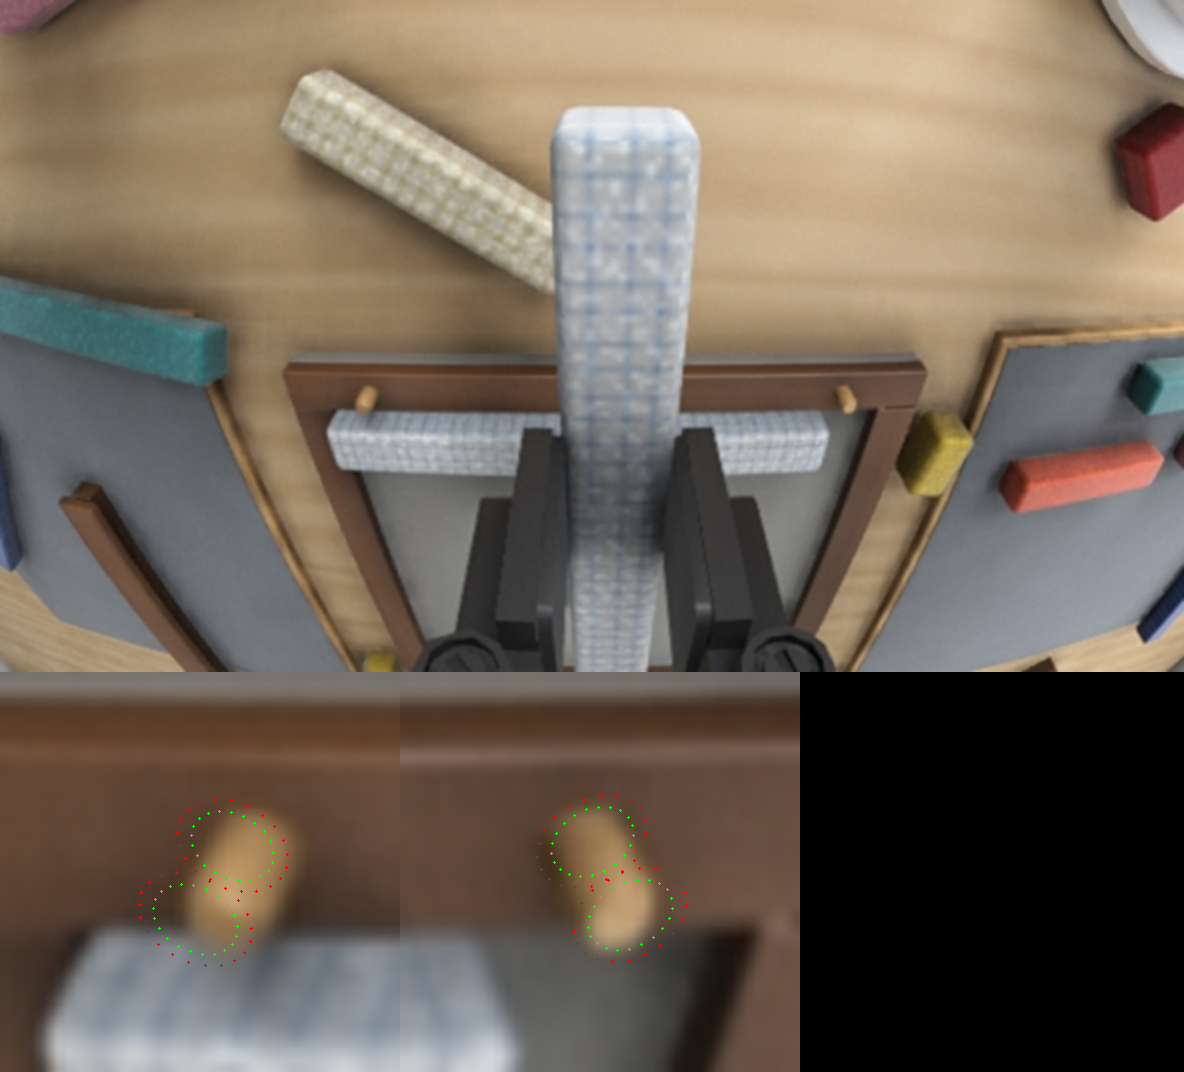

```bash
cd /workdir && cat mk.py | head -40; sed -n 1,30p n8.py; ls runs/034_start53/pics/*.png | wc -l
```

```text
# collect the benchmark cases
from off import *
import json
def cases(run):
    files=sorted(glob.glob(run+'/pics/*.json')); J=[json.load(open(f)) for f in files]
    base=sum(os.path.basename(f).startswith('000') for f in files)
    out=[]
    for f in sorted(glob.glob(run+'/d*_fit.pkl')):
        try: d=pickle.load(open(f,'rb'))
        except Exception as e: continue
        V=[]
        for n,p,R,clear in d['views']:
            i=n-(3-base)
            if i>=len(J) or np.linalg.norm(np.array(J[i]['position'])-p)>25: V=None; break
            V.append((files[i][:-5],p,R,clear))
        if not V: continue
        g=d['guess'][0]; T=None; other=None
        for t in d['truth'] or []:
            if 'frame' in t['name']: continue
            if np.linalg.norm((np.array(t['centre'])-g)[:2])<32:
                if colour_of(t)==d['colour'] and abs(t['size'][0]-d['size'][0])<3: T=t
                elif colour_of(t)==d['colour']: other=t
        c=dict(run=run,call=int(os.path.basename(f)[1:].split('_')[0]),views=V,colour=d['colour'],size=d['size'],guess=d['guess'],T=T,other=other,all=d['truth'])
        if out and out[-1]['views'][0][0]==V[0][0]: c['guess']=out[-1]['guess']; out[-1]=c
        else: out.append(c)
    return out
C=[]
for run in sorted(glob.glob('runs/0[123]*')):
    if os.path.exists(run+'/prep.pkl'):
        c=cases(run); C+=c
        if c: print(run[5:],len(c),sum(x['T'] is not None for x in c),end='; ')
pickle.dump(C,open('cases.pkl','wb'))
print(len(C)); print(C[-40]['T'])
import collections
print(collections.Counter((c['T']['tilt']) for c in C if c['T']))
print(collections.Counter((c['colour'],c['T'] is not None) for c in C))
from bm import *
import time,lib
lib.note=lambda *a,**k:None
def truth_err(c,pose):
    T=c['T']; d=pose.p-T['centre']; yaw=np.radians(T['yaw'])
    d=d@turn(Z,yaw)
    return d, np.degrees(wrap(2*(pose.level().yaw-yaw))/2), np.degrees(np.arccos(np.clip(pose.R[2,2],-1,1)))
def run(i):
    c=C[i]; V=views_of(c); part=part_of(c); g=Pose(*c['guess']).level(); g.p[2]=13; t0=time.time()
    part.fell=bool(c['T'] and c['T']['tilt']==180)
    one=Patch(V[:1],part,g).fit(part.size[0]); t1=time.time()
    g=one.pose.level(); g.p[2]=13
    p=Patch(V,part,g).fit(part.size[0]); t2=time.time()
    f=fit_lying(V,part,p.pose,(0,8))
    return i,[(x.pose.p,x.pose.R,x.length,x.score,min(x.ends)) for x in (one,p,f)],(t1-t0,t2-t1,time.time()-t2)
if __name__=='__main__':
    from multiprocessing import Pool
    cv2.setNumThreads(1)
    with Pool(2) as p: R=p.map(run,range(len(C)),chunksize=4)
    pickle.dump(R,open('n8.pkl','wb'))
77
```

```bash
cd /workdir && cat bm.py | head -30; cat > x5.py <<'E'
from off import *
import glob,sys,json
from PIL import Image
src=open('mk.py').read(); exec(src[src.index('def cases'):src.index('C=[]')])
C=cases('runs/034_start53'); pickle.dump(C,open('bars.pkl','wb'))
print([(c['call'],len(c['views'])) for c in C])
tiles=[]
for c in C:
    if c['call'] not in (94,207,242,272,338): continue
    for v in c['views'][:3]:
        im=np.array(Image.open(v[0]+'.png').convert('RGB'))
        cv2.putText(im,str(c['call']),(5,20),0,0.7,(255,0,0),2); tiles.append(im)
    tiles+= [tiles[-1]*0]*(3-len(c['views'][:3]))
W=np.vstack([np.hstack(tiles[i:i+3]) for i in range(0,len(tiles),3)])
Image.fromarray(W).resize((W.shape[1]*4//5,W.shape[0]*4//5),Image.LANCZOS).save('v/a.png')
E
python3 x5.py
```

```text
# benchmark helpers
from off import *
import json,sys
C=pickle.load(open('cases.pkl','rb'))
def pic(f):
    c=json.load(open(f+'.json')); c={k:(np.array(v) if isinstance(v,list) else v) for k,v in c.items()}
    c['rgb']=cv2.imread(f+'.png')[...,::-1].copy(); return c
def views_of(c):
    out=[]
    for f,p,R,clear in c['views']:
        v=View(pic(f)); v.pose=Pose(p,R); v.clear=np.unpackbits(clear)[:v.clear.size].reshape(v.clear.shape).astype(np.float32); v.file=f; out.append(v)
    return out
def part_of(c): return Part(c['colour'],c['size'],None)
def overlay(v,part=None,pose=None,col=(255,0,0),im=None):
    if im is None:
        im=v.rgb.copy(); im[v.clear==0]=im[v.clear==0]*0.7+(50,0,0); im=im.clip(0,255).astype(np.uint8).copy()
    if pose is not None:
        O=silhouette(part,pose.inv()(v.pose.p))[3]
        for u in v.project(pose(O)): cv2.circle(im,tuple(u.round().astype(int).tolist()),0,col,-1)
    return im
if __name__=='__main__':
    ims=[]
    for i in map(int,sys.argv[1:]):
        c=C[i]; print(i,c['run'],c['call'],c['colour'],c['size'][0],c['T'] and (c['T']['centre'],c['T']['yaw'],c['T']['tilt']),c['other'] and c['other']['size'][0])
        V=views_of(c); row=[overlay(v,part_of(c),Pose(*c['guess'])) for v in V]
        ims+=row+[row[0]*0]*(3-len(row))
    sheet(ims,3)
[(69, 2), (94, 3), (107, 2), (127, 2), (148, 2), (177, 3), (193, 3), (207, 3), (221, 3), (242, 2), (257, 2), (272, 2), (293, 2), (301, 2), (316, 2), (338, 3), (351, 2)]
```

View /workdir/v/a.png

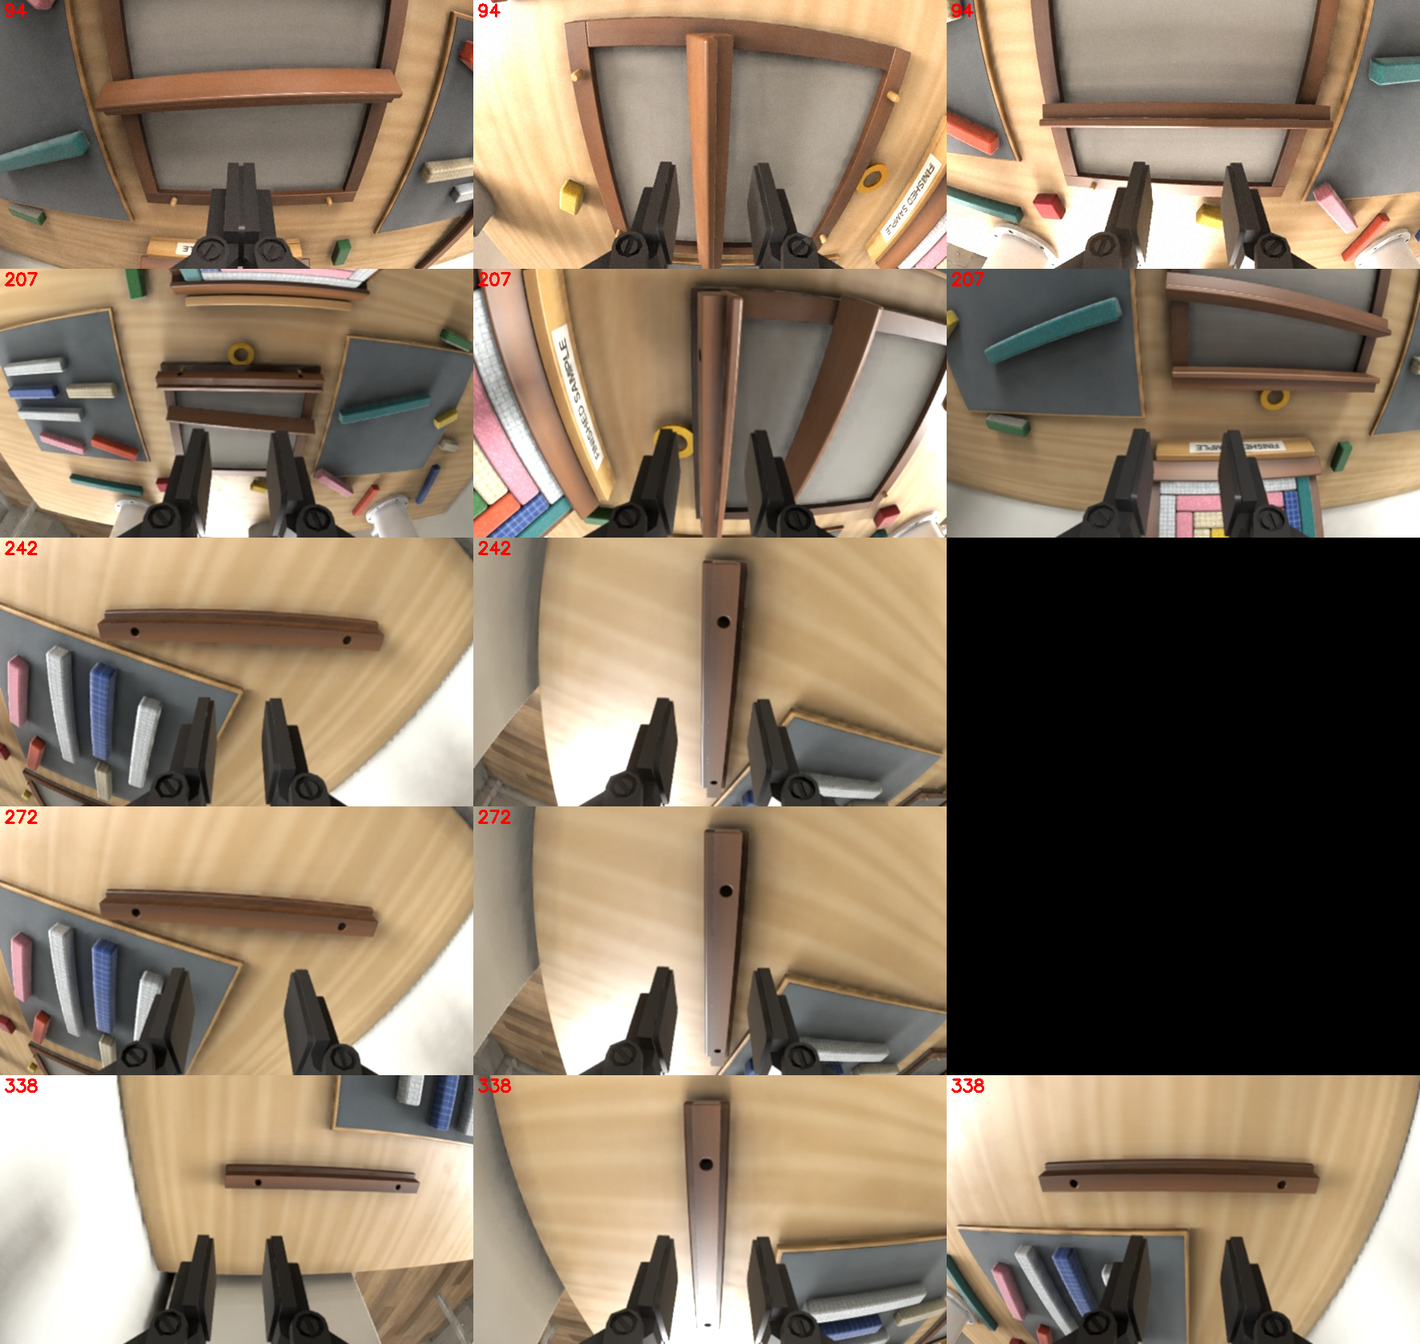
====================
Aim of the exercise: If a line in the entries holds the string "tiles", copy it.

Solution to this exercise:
tiles=[]
        cv2.putText(im,str(c['call']),(5,20),0,0.7,(255,0,0),2); tiles.append(im)
    tiles+= [tiles[-1]*0]*(3-len(c['views'][:3]))
W=np.vstack([np.hstack(tiles[i:i+3]) for i in range(0,len(tiles),3)])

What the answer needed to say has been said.